- Theatrical release poster
- Directed by: Robert Z. Leonard
- Written by: Herman J. Mankiewicz Walter Reisch Willi Forst
- Produced by: Bernard H. Hyman Robert Z. Leonard
- Starring: William Powell Luise Rainer Frank Morgan Virginia Bruce
- Cinematography: Ernest Haller
- Edited by: Tom Held
- Music by: Bronislau Kaper Walter Jurmann
- Production company: Metro-Goldwyn-Mayer
- Distributed by: Loew's Inc.
- Release date: July 6, 1935;
- Running time: 93 minutes
- Country: United States
- Language: English
- Budget: $467,000
- Box office: $975,000

= Escapade (1935 film) =

1935 film by Robert Zigler Leonard

Escapade is a 1935 American romantic comedy film directed by Robert Z. Leonard starring William Powell, Luise Rainer and Frank Morgan. It is a remake of the 1934 Austrian film Maskerade by Willi Forst.

==Plot==
Set somewhere in Vienna in the 1900s, a successful surgeon, Karl, feeing for the affection of his wife Gerta. As does his brother Paul, a concert conductor, for his flirtatious girl Anita. Both women have something in common: they are in love with Fritz, a philandering painter. The surgeon's wife contacts the artist and allows herself to be painted while only dressed in furs, with her face covered by a mask. The painting headlines the newspapers, and the entire city wonders who the mysterious masked lady is. The surgeon recognizes his brother's fiancee's furs in the painting, and is troubled. He is unaware that his own wife has borrowed the fur, though, and feels terribly sorry for his brother.

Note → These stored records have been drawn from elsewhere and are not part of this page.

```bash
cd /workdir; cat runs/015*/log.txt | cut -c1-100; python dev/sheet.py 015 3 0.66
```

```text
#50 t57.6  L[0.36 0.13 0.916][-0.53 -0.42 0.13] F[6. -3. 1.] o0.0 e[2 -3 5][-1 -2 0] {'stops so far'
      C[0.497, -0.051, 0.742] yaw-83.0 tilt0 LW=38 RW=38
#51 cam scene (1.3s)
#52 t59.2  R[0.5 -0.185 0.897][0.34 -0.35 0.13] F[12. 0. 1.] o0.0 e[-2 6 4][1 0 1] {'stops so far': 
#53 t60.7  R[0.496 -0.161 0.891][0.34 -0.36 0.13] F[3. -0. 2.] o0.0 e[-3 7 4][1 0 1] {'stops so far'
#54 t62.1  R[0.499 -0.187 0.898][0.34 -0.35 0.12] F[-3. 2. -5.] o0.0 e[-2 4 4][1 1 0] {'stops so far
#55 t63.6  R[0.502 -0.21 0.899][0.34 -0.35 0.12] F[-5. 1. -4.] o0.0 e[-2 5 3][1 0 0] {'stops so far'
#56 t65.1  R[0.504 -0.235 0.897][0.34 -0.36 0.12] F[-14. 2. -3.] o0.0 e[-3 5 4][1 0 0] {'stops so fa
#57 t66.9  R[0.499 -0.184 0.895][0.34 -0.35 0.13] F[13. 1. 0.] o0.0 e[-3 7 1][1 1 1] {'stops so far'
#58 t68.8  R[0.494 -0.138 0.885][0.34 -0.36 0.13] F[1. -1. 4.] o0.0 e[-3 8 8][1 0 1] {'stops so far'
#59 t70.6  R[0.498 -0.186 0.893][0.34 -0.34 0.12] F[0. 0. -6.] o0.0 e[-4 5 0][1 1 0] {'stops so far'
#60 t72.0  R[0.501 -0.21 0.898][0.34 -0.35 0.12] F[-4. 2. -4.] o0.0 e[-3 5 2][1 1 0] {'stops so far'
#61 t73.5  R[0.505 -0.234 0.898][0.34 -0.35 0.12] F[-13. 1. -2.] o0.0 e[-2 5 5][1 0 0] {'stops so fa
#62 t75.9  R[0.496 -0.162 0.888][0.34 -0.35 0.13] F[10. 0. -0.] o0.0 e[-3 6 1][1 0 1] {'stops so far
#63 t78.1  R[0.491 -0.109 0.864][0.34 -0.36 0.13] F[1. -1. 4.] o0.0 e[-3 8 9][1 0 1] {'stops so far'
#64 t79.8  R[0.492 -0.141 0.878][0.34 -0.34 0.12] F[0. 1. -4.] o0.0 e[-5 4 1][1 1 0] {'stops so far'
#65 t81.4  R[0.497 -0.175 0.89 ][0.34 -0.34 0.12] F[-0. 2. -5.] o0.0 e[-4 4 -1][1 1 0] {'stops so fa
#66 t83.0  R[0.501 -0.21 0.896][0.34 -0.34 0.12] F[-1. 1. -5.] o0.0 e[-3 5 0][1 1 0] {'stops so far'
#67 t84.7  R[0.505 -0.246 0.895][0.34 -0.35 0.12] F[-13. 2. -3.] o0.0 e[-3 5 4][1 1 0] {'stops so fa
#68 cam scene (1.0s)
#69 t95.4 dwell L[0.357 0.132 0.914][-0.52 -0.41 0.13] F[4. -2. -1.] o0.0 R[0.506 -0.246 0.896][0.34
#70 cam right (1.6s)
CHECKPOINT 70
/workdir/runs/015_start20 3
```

Together, the brothers decide to confront the artist, but he denies having met either of the men's wife. When the brothers challenge him to a duel if he does not tell them the name of the woman who posed for him, the artist randomly picks the name "Major". In the phone book, it turns out that one lady in Vienna is named Major: Leopoldine. She is the companion of a socially prominent countess, and is startled by the claim that she was the model. The painter falls in love with her, but the prior affair with a married woman causes complications.

==Cast==
- William Powell	as Fritz
- Luise Rainer as Leopoldine Major
- Frank Morgan as Karl
- Virginia Bruce as Gerta
- Reginald Owen as Paul
- Mady Christians as Anita
- Laura Hope Crews as Countess
- Henry Travers as Concierge
- Mathilde Comont as Carmen

==Production==
Actress Myrna Loy was initially set to star in the female lead. When she dropped out, Louis B. Mayer finally agreed to give Luise Rainer a chance. He had previously discovered her in Germany, though had not assigned her in her American debut yet. By the time she was cast, half of the film was already shot. During the film's first preview, Rainer ran out of the cinema and later said about the event: "On the screen, I looked so big and full of face, it was awful."

==Reception==
Rainer received rave reviews for her performance. In The Family Circle magazine's August 1935 edition, the following was written of her: "There is no need to tell you about any of the players except Miss Rainer. You are already aware that there is no man on the screen who can top Mr. Powell when it comes to playing the role of a fascinating philanderer. Nor can a word from this observer add anything to the reputations of such artists as Mr. Morgan and Mr. Owen. If either of them ever gave a bad performance, I missed the film. But about Miss Rainer: [..] Her great charm is her simplicity and directness. Because of her wide-eyed facial expressions, the manner in which she pronounces some words, plus certain tricks of inflection in reading lines, Miss Rainer will be accused of imitating Elisabeth Bergner. [..] Miss Rainer can get her laughs, as she proves in that delightful bit in the cafe when she becomes a bit tight and tells Mr. Powell that she does not expect him to take her out again. Great stuff. And in a couple of weeping scenes she demonstrates that she is a first class chest-heaver and hysterics-thrower."

Following the film's release, Rainer was hailed as 'Hollywood's next sensation' and had to do several interviews. By late 1935, with Escapade being her only credit, Rainer was the talk of the town and even got a spread in Photoplay magazine.

==Box office==
According to MGM records the film earned $577,000 in the US and Canada and $398,000 elsewhere resulting in a profit of $143,000.